Лазаревич в свой черед будто и с самого начала не имел никакого страха перед бунтовщиками и выглядел совершенно спокойным.
— Позвольте мне продолжить, — заговорил опять Вертухин. — Этот Фаринелли превысокого росту и ходит, будто на каждом шагу подпрыгивает. Он женский угодник, каких свет не видывал, и дамы по нему с ума сходят. Особенно потому, что любовную страсть к нему иметь можно, однако же забеременеть нельзя. Таковы все кастраты. То ли они мужчины, то ли ангелы, — Вертухин внимательно посмотрел на Фетинью.
— Я остерегаю всех негодно думать о моей матушке сестре! — Лазаревич придвинулся к столу, как бы загораживая от всех сидящую рядом с ним Фетинью.
— То-то тебя разобрало, — пробормотал Вертухин и уже громче сказал: — В стране Италии никогда не было евнухов, а в Персии они есть по сей день. Не все из них стерегут гаремы, кое-кого посылают за пределы родины с тайной миссиею…
Все замолчали, уставившись на Вертухина, будто он сказал гадость.
Прежнего шума давно уже не было слышно, но далеко за окнами трепетало зарево, бросая в дом кровавые блики. Злодеи, закрывшие их в доме, могли вернуться каждую минуту. И что было делать? Оставалось отдаться на милость судьбе и ждать развязки, доброй или несчастной.
— Слышал я, Калентьев, — сказал Кузьма, один из всех стоящий поодаль, у комода, — у тебя большое горе приключилось. Будто бы твоя Прасковья от заушницы преставилась.
— Всему воля божия, — отвечал Калентьев со скорбью в голосе, но втайне обрадованный, что Кузьма увел разговор с неверной и опасной темы. — Одно утешение, что смерть ее была геройской.
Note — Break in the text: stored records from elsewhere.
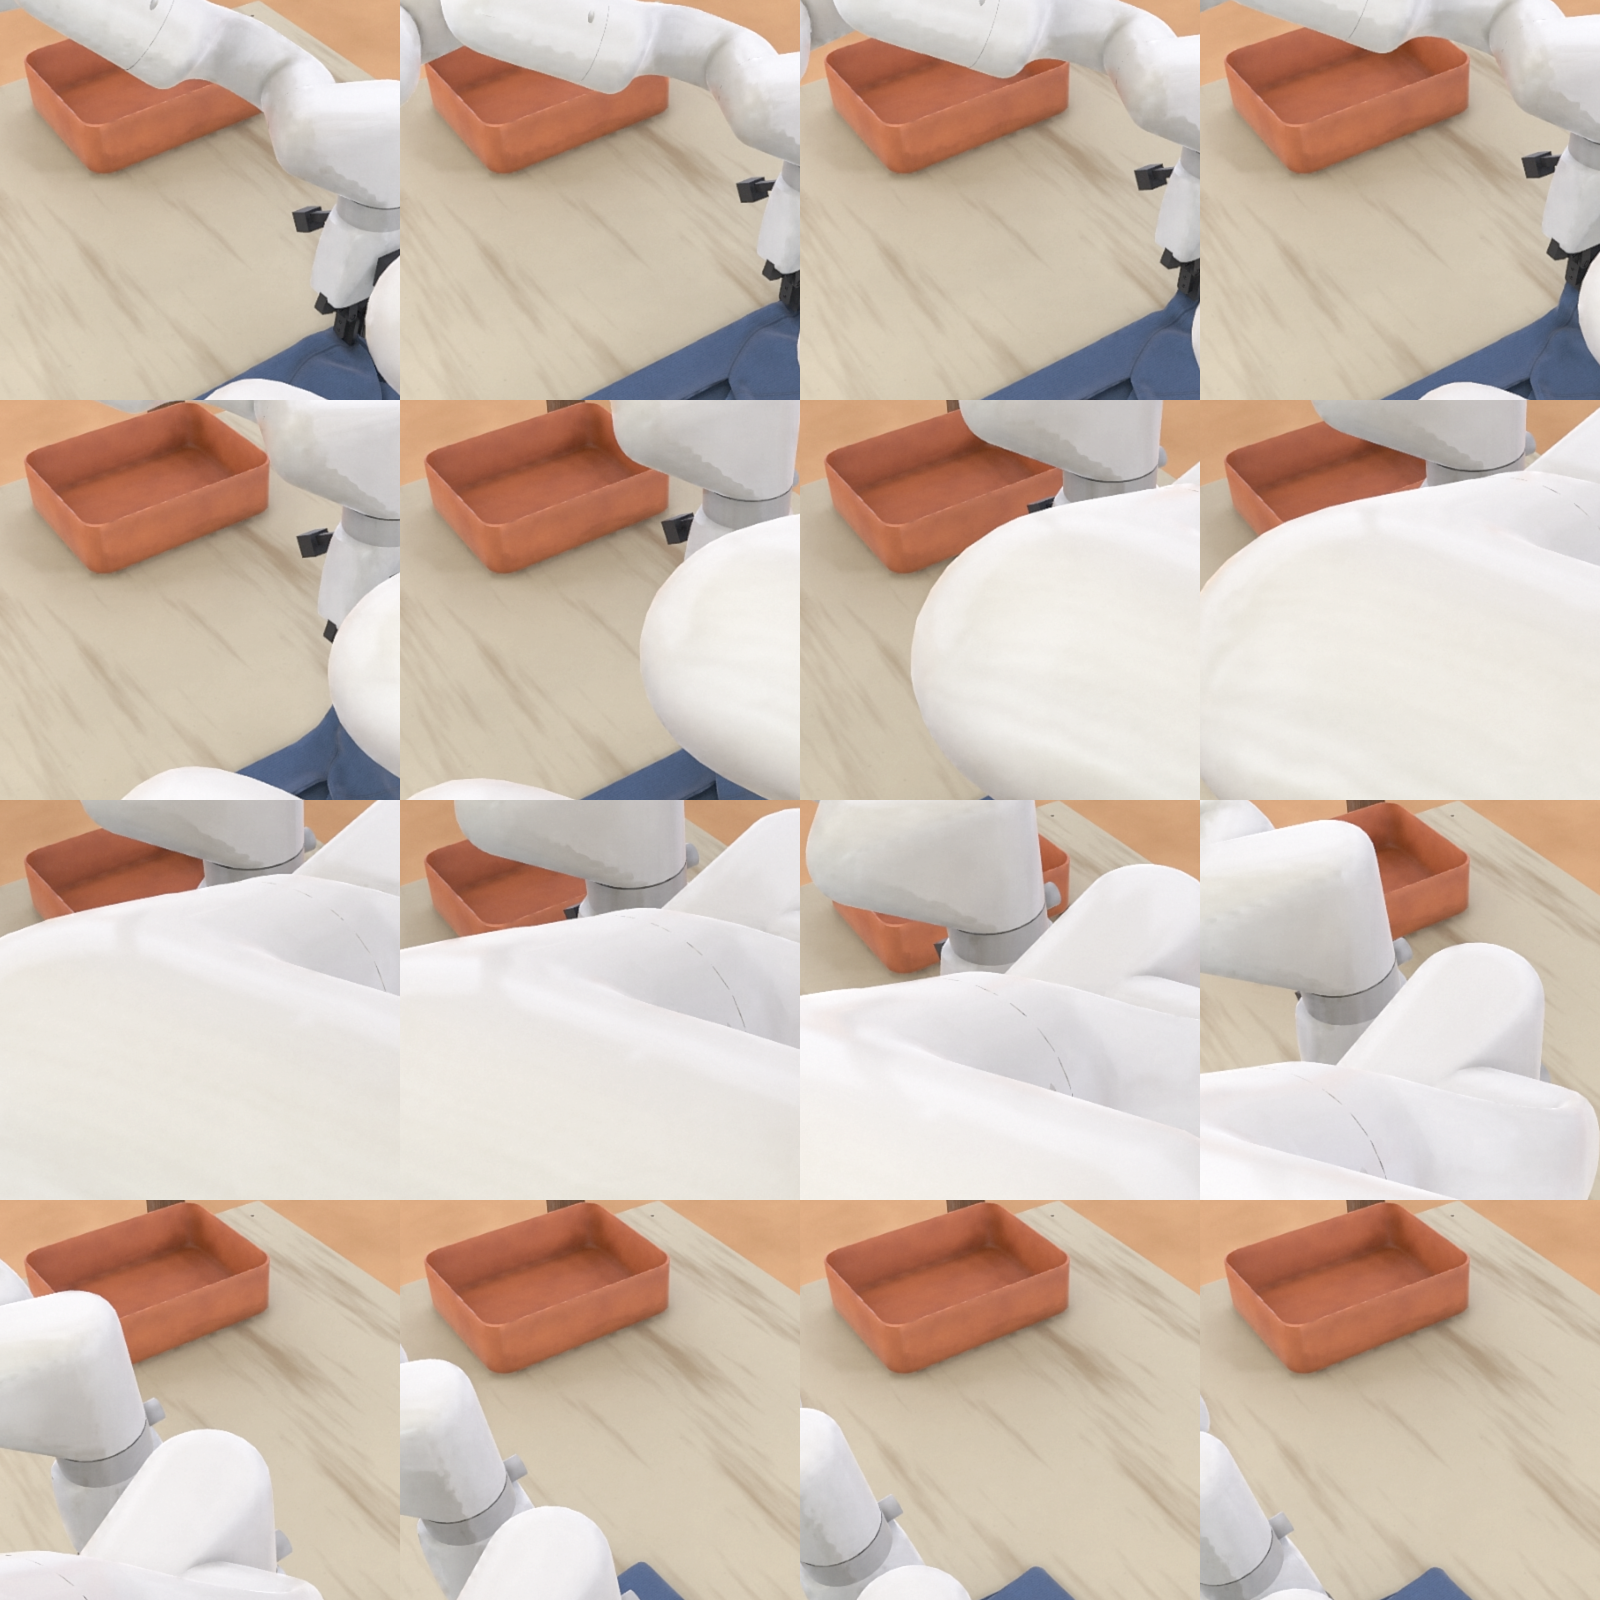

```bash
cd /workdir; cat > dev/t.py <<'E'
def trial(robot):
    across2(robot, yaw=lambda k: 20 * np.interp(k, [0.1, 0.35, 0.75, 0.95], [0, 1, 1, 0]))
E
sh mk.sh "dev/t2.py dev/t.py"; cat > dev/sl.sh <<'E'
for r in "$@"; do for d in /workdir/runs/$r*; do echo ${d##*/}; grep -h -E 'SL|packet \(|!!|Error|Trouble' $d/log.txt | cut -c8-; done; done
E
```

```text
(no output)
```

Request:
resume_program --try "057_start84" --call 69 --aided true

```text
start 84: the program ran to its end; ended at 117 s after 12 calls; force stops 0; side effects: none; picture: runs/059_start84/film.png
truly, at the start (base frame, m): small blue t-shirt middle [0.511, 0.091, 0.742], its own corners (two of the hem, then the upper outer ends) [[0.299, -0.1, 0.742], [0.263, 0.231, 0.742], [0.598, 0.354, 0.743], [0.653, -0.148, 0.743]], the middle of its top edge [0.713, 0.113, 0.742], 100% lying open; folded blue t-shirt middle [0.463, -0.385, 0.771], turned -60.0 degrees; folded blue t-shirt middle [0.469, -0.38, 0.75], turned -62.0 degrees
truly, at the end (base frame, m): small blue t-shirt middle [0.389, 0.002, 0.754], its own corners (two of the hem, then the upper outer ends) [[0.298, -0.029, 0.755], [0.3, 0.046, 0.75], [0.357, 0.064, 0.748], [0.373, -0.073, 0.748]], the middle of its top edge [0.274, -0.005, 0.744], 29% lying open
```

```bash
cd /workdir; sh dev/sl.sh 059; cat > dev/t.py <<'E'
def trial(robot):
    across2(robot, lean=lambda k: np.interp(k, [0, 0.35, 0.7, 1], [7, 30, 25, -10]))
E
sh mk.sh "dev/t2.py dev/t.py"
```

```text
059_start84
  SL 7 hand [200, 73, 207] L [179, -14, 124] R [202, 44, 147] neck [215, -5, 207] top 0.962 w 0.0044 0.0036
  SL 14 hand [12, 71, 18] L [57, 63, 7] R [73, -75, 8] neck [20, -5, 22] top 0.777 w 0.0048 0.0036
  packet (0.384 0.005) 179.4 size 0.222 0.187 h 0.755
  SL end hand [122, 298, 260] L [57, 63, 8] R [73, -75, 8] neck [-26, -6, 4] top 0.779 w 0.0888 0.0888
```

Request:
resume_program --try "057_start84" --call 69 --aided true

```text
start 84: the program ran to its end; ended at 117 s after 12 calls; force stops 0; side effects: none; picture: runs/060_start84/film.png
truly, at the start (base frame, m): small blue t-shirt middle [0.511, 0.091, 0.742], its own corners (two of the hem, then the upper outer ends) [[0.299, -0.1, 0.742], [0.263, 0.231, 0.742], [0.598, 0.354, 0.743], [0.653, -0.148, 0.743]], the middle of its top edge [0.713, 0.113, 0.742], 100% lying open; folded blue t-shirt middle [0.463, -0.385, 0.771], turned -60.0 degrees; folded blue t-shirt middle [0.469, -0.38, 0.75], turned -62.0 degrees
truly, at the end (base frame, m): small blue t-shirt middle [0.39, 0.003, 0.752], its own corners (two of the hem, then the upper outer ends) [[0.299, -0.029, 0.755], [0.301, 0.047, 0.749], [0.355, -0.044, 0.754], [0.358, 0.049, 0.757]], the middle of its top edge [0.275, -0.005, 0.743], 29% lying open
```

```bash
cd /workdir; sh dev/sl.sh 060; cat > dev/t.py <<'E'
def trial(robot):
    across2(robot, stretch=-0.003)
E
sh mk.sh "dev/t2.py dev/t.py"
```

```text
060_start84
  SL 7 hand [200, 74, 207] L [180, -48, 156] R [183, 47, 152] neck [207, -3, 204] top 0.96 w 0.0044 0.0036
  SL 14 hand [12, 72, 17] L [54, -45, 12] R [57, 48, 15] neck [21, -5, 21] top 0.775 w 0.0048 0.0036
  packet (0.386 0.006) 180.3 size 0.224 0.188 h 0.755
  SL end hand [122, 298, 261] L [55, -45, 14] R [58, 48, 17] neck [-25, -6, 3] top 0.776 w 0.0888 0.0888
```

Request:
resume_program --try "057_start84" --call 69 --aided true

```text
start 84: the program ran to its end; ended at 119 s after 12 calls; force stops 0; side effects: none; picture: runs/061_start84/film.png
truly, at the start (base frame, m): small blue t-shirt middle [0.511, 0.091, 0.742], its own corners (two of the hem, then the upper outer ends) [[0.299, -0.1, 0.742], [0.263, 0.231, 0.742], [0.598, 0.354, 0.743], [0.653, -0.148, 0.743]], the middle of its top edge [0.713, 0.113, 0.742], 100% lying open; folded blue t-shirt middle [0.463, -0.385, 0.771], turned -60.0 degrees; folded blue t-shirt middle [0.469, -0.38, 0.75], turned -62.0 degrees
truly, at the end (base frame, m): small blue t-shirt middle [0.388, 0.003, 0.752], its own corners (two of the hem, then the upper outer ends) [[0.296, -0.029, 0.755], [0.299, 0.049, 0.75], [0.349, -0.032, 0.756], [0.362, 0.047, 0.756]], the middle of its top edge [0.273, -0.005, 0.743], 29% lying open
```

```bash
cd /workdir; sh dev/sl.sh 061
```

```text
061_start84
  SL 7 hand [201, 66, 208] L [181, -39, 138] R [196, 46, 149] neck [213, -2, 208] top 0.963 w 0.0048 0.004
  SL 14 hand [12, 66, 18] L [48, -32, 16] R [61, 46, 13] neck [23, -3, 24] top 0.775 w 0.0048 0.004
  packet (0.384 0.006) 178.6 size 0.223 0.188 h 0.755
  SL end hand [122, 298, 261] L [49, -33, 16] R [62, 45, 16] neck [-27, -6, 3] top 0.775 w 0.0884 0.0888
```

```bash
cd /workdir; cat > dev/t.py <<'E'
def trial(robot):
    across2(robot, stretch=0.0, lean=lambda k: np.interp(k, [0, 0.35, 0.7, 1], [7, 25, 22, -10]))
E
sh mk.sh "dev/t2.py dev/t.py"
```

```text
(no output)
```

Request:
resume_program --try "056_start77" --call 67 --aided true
— Ужель так ничего и не помогло?
— Мы и касторкой, и настоем козьего навоза ее поили, и осиновой корой, отваренной в святой воде, кормили. Один господь бог знает, чего только не делали…
— Настоем козьего навоза?! — переспросил Вертухин, озадаченный до крайности. — И она пила?
— Пила! — сказал за Калентьева Кузьма. — Куды ей деваться. Хайло раздвинули и залили. Визжала и брыкалась, но халкала.
Кузьма, за месяц пребывания в Билимбаевском заводе изучивший все подробности местной жизни, говорил о болезни и лечении Прасковьи с отменным холоднокровием, но Вертухину, к такой простоте не привыкшему, сжимало внутренности в гармошку.
— Да как ее только не вырвало!
— Визжала она только поначалу, с непривычки, а потом пила с удовольствием, — сказал Калентьев. — Правда, вскорости легла и ноги начала вытягивать. Пришлось на крайности пуститься, уши прижигать каленым железом…
— Уши каленым железом?! — оборотился к нему Вертухин. — Экие живодерства вы здесь творите!
— Да за ради ее же здравия, — возразил Калентьев невозмутимо. — Только и это не помогло. Она стала совсем трудна и наконец одолело ее жестокое несчастие. Жалость такая, что и не сказать. Я знавал многих, но не было между ними более целомудренной и чистосердечной, нежели моя Прасковья.